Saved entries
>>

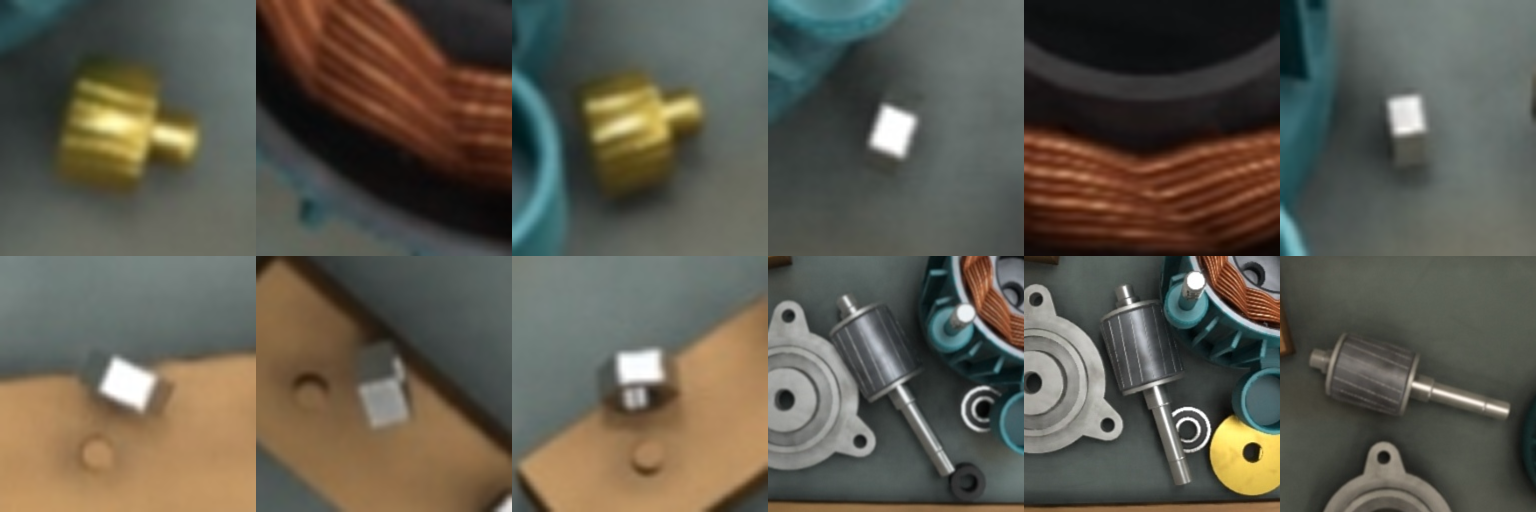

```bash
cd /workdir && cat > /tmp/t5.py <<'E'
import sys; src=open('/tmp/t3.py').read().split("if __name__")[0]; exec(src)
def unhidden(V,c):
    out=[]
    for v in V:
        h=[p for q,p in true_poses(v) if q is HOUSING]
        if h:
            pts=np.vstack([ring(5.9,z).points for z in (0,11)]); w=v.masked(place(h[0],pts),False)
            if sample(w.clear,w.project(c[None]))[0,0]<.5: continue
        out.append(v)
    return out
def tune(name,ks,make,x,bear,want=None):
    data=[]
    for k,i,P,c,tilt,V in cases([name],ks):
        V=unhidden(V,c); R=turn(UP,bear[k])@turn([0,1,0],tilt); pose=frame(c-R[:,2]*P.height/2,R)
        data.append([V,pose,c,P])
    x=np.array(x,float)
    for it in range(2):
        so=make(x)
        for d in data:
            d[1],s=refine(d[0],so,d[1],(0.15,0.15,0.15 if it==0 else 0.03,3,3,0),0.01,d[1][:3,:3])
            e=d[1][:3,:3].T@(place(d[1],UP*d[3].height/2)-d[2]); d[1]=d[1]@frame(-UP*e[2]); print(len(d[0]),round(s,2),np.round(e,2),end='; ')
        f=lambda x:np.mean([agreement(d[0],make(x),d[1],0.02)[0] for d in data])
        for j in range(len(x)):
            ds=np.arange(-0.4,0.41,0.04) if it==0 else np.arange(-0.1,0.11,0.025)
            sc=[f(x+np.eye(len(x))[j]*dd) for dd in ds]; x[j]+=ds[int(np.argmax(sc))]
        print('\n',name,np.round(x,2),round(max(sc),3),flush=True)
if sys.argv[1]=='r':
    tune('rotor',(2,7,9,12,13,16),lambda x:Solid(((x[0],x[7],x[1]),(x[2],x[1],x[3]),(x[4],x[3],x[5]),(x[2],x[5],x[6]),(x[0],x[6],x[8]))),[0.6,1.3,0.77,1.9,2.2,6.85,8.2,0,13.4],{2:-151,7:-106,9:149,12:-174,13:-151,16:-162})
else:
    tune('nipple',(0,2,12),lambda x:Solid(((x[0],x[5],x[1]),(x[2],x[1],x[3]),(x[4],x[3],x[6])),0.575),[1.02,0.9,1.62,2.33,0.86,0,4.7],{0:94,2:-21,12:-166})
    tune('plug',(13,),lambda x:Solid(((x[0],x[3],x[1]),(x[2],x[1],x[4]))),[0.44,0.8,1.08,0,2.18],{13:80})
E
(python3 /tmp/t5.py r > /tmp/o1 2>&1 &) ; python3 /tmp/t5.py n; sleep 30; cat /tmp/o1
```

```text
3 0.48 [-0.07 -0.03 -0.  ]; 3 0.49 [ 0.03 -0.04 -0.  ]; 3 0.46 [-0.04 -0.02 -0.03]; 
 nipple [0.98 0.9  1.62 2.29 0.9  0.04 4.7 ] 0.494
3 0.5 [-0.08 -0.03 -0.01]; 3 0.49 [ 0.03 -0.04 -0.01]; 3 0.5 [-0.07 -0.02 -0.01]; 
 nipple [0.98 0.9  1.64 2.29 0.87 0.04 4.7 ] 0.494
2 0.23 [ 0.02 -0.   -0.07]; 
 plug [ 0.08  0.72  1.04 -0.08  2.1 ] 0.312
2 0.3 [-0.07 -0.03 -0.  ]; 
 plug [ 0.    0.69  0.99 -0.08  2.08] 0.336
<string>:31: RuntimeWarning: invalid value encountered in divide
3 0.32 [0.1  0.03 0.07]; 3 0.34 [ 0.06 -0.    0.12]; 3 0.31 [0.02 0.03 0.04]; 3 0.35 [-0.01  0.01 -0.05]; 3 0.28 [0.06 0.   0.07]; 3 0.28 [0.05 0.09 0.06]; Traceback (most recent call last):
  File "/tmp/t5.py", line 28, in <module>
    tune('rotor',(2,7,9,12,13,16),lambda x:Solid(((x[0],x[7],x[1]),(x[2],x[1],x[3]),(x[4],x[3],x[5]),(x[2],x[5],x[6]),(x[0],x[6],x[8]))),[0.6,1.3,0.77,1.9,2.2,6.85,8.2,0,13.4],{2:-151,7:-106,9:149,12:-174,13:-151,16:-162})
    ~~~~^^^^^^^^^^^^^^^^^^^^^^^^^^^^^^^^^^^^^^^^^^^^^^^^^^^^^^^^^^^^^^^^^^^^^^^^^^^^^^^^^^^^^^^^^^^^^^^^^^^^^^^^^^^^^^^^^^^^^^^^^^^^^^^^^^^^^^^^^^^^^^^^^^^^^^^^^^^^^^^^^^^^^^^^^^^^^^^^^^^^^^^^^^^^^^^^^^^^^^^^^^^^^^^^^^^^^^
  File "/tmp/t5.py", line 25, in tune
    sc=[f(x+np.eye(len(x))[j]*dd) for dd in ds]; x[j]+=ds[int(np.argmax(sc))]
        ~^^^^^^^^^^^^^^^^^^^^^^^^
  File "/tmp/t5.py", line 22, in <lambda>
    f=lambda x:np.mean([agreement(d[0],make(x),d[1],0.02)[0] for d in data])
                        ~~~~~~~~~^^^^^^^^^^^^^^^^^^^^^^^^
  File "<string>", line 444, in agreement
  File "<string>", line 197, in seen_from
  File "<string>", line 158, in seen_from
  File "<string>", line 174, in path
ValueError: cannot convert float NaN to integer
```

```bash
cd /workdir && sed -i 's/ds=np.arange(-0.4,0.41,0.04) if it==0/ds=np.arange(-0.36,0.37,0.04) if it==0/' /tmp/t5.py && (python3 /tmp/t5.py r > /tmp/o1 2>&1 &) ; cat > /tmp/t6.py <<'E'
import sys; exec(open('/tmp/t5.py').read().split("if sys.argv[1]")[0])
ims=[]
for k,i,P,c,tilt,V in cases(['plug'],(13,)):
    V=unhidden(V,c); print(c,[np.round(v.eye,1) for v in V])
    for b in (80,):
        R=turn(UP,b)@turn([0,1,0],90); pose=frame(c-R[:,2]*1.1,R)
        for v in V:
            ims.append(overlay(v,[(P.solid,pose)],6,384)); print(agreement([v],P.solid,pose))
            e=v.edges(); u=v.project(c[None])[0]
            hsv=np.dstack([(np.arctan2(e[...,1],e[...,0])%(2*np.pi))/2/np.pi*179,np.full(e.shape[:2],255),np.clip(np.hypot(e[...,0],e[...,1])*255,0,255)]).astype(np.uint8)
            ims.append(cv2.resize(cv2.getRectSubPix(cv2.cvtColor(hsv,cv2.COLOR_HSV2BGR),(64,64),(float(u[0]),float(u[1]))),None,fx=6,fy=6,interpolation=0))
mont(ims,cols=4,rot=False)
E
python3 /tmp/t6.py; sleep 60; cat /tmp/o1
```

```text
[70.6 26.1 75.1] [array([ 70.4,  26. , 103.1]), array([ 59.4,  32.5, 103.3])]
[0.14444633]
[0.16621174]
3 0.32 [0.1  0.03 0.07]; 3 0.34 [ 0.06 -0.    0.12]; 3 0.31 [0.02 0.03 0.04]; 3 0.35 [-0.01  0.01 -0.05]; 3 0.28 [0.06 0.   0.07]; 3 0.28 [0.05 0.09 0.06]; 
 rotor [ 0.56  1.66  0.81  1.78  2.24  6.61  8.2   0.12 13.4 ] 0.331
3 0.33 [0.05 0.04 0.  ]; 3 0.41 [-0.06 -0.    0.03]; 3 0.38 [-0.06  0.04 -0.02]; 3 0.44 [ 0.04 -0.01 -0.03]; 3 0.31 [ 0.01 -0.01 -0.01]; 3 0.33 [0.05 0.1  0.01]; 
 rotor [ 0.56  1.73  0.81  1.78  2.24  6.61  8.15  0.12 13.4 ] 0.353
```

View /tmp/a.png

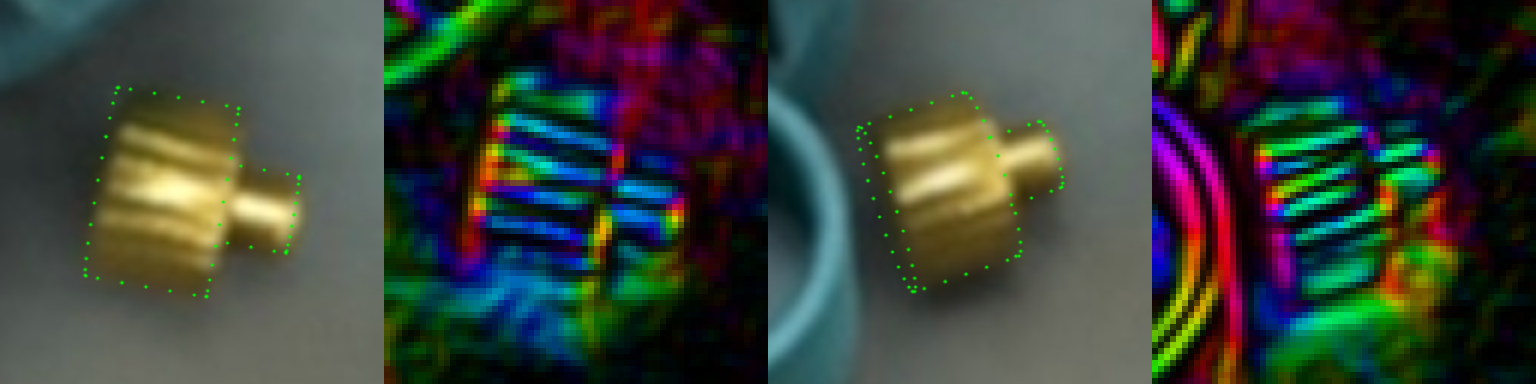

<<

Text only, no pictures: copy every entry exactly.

```bash
cd /workdir && cat > /tmp/t5.py <<'E'
import sys; src=open('/tmp/t3.py').read().split("if __name__")[0]; exec(src)
def unhidden(V,c):
    out=[]
    for v in V:
        h=[p for q,p in true_poses(v) if q is HOUSING]
        if h:
            pts=np.vstack([ring(5.9,z).points for z in (0,11)]); w=v.masked(place(h[0],pts),False)
            if sample(w.clear,w.project(c[None]))[0,0]<.5: continue
        out.append(v)
    return out
def tune(name,ks,make,x,bear,want=None):
    data=[]
    for k,i,P,c,tilt,V in cases([name],ks):
        V=unhidden(V,c); R=turn(UP,bear[k])@turn([0,1,0],tilt); pose=frame(c-R[:,2]*P.height/2,R)
        data.append([V,pose,c,P])
    x=np.array(x,float)
    for it in range(2):
        so=make(x)
        for d in data:
            d[1],s=refine(d[0],so,d[1],(0.15,0.15,0.15 if it==0 else 0.03,3,3,0),0.01,d[1][:3,:3])
            e=d[1][:3,:3].T@(place(d[1],UP*d[3].height/2)-d[2]); d[1]=d[1]@frame(-UP*e[2]); print(len(d[0]),round(s,2),np.round(e,2),end='; ')
        f=lambda x:np.mean([agreement(d[0],make(x),d[1],0.02)[0] for d in data])
        for j in range(len(x)):
            ds=np.arange(-0.4,0.41,0.04) if it==0 else np.arange(-0.1,0.11,0.025)
            sc=[f(x+np.eye(len(x))[j]*dd) for dd in ds]; x[j]+=ds[int(np.argmax(sc))]
        print('\n',name,np.round(x,2),round(max(sc),3),flush=True)
if sys.argv[1]=='r':
    tune('rotor',(2,7,9,12,13,16),lambda x:Solid(((x[0],x[7],x[1]),(x[2],x[1],x[3]),(x[4],x[3],x[5]),(x[2],x[5],x[6]),(x[0],x[6],x[8]))),[0.6,1.3,0.77,1.9,2.2,6.85,8.2,0,13.4],{2:-151,7:-106,9:149,12:-174,13:-151,16:-162})
else:
    tune('nipple',(0,2,12),lambda x:Solid(((x[0],x[5],x[1]),(x[2],x[1],x[3]),(x[4],x[3],x[6])),0.575),[1.02,0.9,1.62,2.33,0.86,0,4.7],{0:94,2:-21,12:-166})
    tune('plug',(13,),lambda x:Solid(((x[0],x[3],x[1]),(x[2],x[1],x[4]))),[0.44,0.8,1.08,0,2.18],{13:80})
E
(python3 /tmp/t5.py r > /tmp/o1 2>&1 &) ; python3 /tmp/t5.py n; sleep 30; cat /tmp/o1
```

```text
3 0.48 [-0.07 -0.03 -0.  ]; 3 0.49 [ 0.03 -0.04 -0.  ]; 3 0.46 [-0.04 -0.02 -0.03]; 
 nipple [0.98 0.9  1.62 2.29 0.9  0.04 4.7 ] 0.494
3 0.5 [-0.08 -0.03 -0.01]; 3 0.49 [ 0.03 -0.04 -0.01]; 3 0.5 [-0.07 -0.02 -0.01]; 
 nipple [0.98 0.9  1.64 2.29 0.87 0.04 4.7 ] 0.494
2 0.23 [ 0.02 -0.   -0.07]; 
 plug [ 0.08  0.72  1.04 -0.08  2.1 ] 0.312
2 0.3 [-0.07 -0.03 -0.  ]; 
 plug [ 0.    0.69  0.99 -0.08  2.08] 0.336
<string>:31: RuntimeWarning: invalid value encountered in divide
3 0.32 [0.1  0.03 0.07]; 3 0.34 [ 0.06 -0.    0.12]; 3 0.31 [0.02 0.03 0.04]; 3 0.35 [-0.01  0.01 -0.05]; 3 0.28 [0.06 0.   0.07]; 3 0.28 [0.05 0.09 0.06]; Traceback (most recent call last):
  File "/tmp/t5.py", line 28, in <module>
    tune('rotor',(2,7,9,12,13,16),lambda x:Solid(((x[0],x[7],x[1]),(x[2],x[1],x[3]),(x[4],x[3],x[5]),(x[2],x[5],x[6]),(x[0],x[6],x[8]))),[0.6,1.3,0.77,1.9,2.2,6.85,8.2,0,13.4],{2:-151,7:-106,9:149,12:-174,13:-151,16:-162})
    ~~~~^^^^^^^^^^^^^^^^^^^^^^^^^^^^^^^^^^^^^^^^^^^^^^^^^^^^^^^^^^^^^^^^^^^^^^^^^^^^^^^^^^^^^^^^^^^^^^^^^^^^^^^^^^^^^^^^^^^^^^^^^^^^^^^^^^^^^^^^^^^^^^^^^^^^^^^^^^^^^^^^^^^^^^^^^^^^^^^^^^^^^^^^^^^^^^^^^^^^^^^^^^^^^^^^^^^^^^
  File "/tmp/t5.py", line 25, in tune
    sc=[f(x+np.eye(len(x))[j]*dd) for dd in ds]; x[j]+=ds[int(np.argmax(sc))]
        ~^^^^^^^^^^^^^^^^^^^^^^^^
  File "/tmp/t5.py", line 22, in <lambda>
    f=lambda x:np.mean([agreement(d[0],make(x),d[1],0.02)[0] for d in data])
                        ~~~~~~~~~^^^^^^^^^^^^^^^^^^^^^^^^
  File "<string>", line 444, in agreement
  File "<string>", line 197, in seen_from
  File "<string>", line 158, in seen_from
  File "<string>", line 174, in path
ValueError: cannot convert float NaN to integer
```

```bash
cd /workdir && sed -i 's/ds=np.arange(-0.4,0.41,0.04) if it==0/ds=np.arange(-0.36,0.37,0.04) if it==0/' /tmp/t5.py && (python3 /tmp/t5.py r > /tmp/o1 2>&1 &) ; cat > /tmp/t6.py <<'E'
import sys; exec(open('/tmp/t5.py').read().split("if sys.argv[1]")[0])
ims=[]
for k,i,P,c,tilt,V in cases(['plug'],(13,)):
    V=unhidden(V,c); print(c,[np.round(v.eye,1) for v in V])
    for b in (80,):
        R=turn(UP,b)@turn([0,1,0],90); pose=frame(c-R[:,2]*1.1,R)
        for v in V:
            ims.append(overlay(v,[(P.solid,pose)],6,384)); print(agreement([v],P.solid,pose))
            e=v.edges(); u=v.project(c[None])[0]
            hsv=np.dstack([(np.arctan2(e[...,1],e[...,0])%(2*np.pi))/2/np.pi*179,np.full(e.shape[:2],255),np.clip(np.hypot(e[...,0],e[...,1])*255,0,255)]).astype(np.uint8)
            ims.append(cv2.resize(cv2.getRectSubPix(cv2.cvtColor(hsv,cv2.COLOR_HSV2BGR),(64,64),(float(u[0]),float(u[1]))),None,fx=6,fy=6,interpolation=0))
mont(ims,cols=4,rot=False)
E
python3 /tmp/t6.py; sleep 60; cat /tmp/o1
```

```text
[70.6 26.1 75.1] [array([ 70.4,  26. , 103.1]), array([ 59.4,  32.5, 103.3])]
[0.14444633]
[0.16621174]
3 0.32 [0.1  0.03 0.07]; 3 0.34 [ 0.06 -0.    0.12]; 3 0.31 [0.02 0.03 0.04]; 3 0.35 [-0.01  0.01 -0.05]; 3 0.28 [0.06 0.   0.07]; 3 0.28 [0.05 0.09 0.06]; 
 rotor [ 0.56  1.66  0.81  1.78  2.24  6.61  8.2   0.12 13.4 ] 0.331
3 0.33 [0.05 0.04 0.  ]; 3 0.41 [-0.06 -0.    0.03]; 3 0.38 [-0.06  0.04 -0.02]; 3 0.44 [ 0.04 -0.01 -0.03]; 3 0.31 [ 0.01 -0.01 -0.01]; 3 0.33 [0.05 0.1  0.01]; 
 rotor [ 0.56  1.73  0.81  1.78  2.24  6.61  8.15  0.12 13.4 ] 0.353
```

View /tmp/a.png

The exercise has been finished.